Ossorio: "Do you have any objections to formulations that emphasize physiological underpinnings to temperament?"
I have objections to talking about physiological underpinnings of anything. [laughter] If you want to talk about physiological concomitants, that’s a different question. Now one of the set of possibilities... You know I talked about systematic possibilities being the basis for moving from the non-empirical to the empirical. Once you have the possibilities, then you look to see which of them are true.
Well, the Person Concept formulation, even from an early stage, did that for physiology. When we talk about embodiment, that provides a place and a wide open set of possibilities for what’s the relationship between things that go on in your body and anything else that’s of interest, like temperament, like behavior, like pathology, etc. And all you gotta do is then empirically go find out what some of those connections are.
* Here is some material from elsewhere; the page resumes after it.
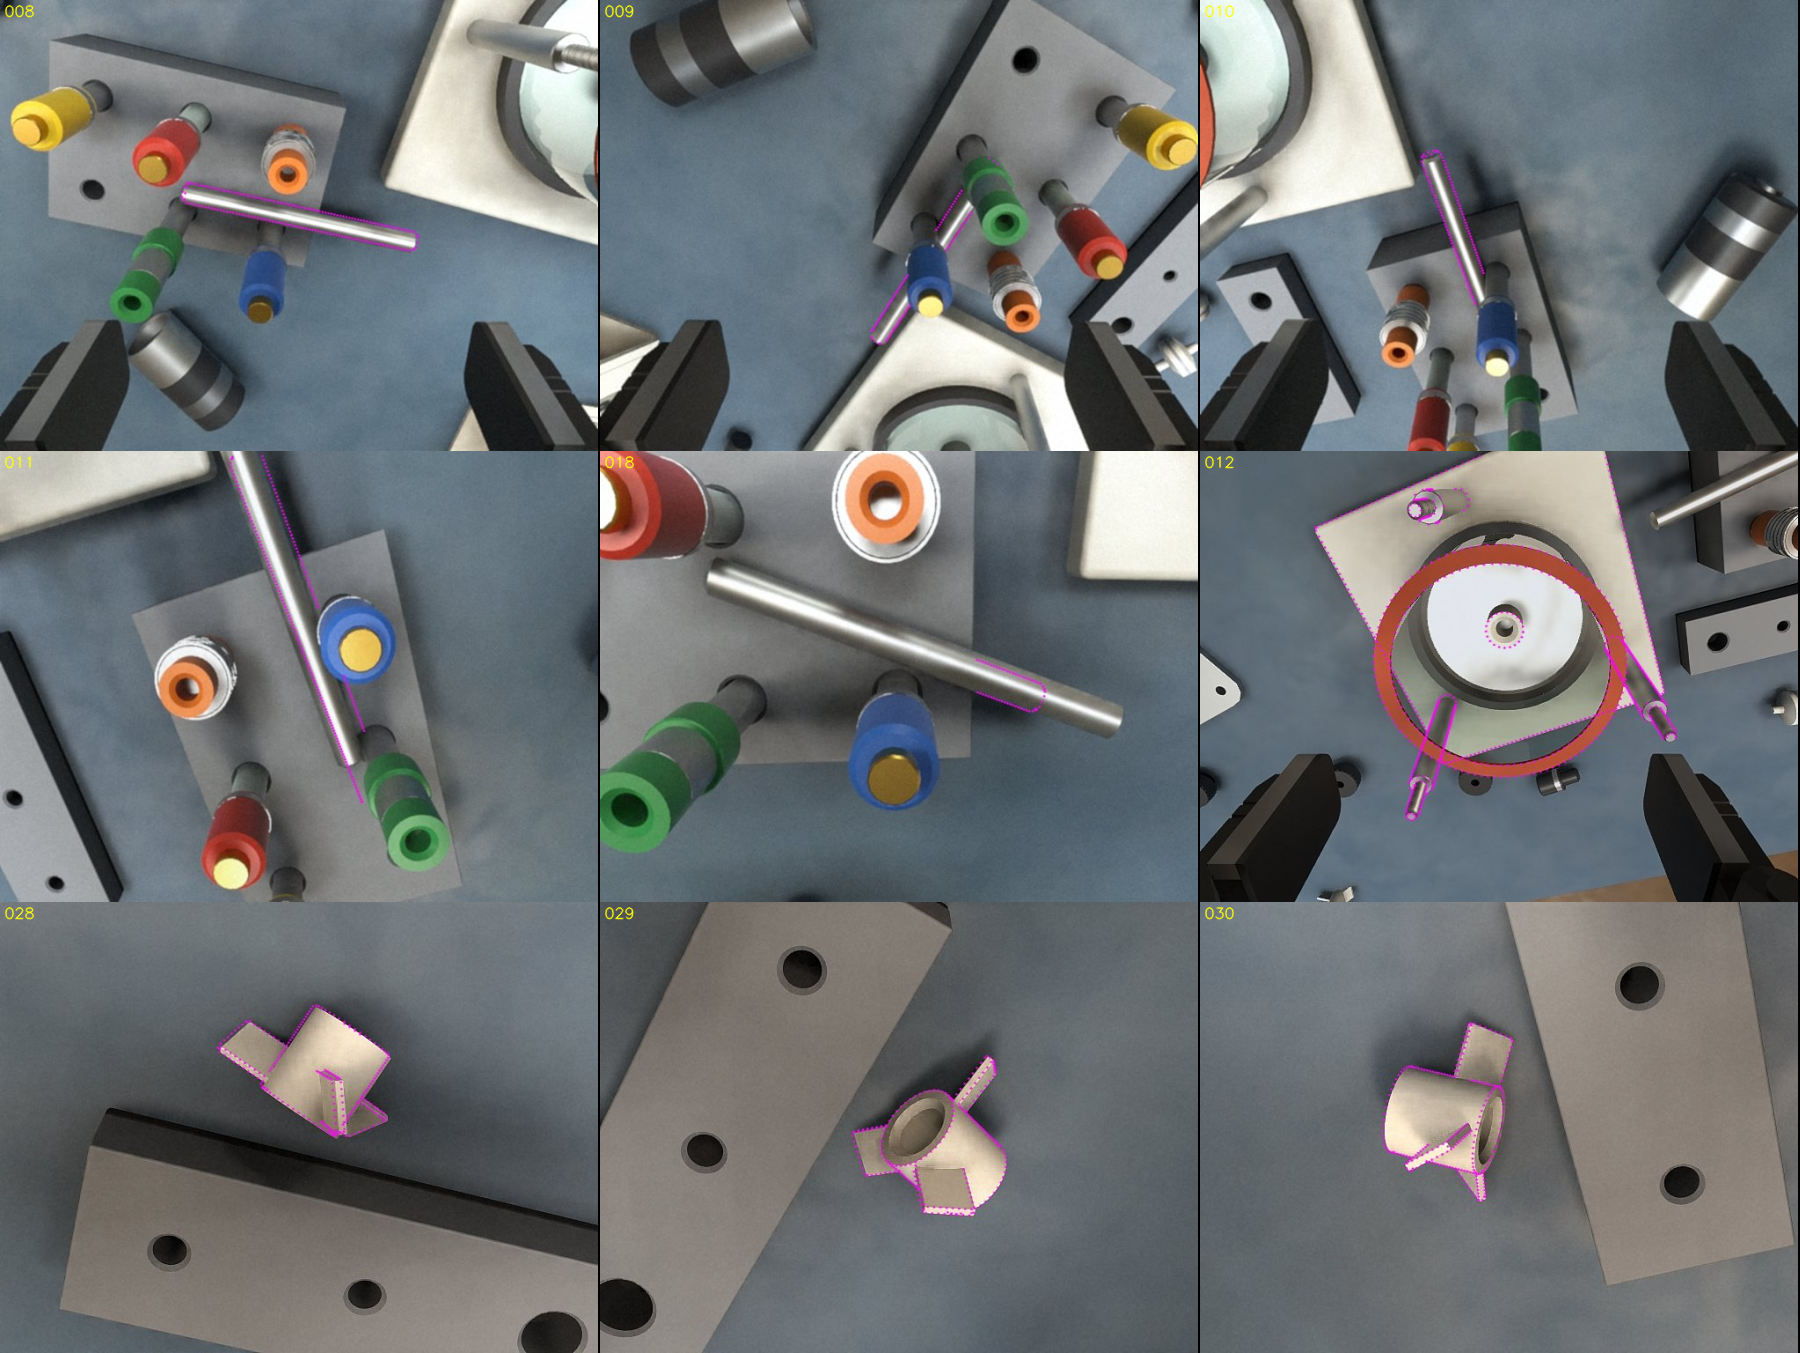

What’s this talk about underpinnings? That’s pure polemics. That’s ideology.
Audience: Could you elaborate on that a bit? Think of brain damage and problems of behavior, judgment, cognition, etc.
Ossorio: What about it?
Audience: Underpinnings or concomitant?
Ossorio: Neither.
Audience: Predisposition?
Ossorio: Neither. Its fits a different pattern altogether. You’re talking about pathology now.
Let me give you a model. As an ordinary human being, I can reach and pick up things, and I can pick up something and throw it, and that’s part of my natural human existence. If you cut off my arms, I can’t do that anymore. Why? Because using my arms is the only way I have of doing that. If you take that away, then I can’t do it. If you do less than that, for example, if you chop me up a little, then maybe I can do it but I do it badly.
Now anything that goes on in your brain fits that pattern. The things that go on in our brains are the only ways that we have of doing certain things. They’re the performance aspect of it.
Audience: They’re the performance aspect of it?
Ossorio: Yeah. And if you prevent me from doing something in the only way that I have, you prevent me from doing it. But now turn science fictionist and say, "Let’s imagine that engineering has improved and anything that you can take away from me by way of brain injury, one of my engineering friends can give me a substitute and I can then do just as well." What then? Are you going to say that the neurology was essential? That it was an underpinning? No. It’s simply the way I do it.
Audience: Aliens do it different.
Ossorio: Yeah. If you had a robot, you’d know you’d do it in a different way.
Audience: I’m sorry. Again, a robot what?
Ossorio: Would do it in a different way. Even if he had a brain, his brain wouldn’t work the way ours do.
Audience: Interestingly you would never be talking about underpinnings.
Ossorio: No, no. That’s why I say that’s pure ideology. Keep your eye on the facts.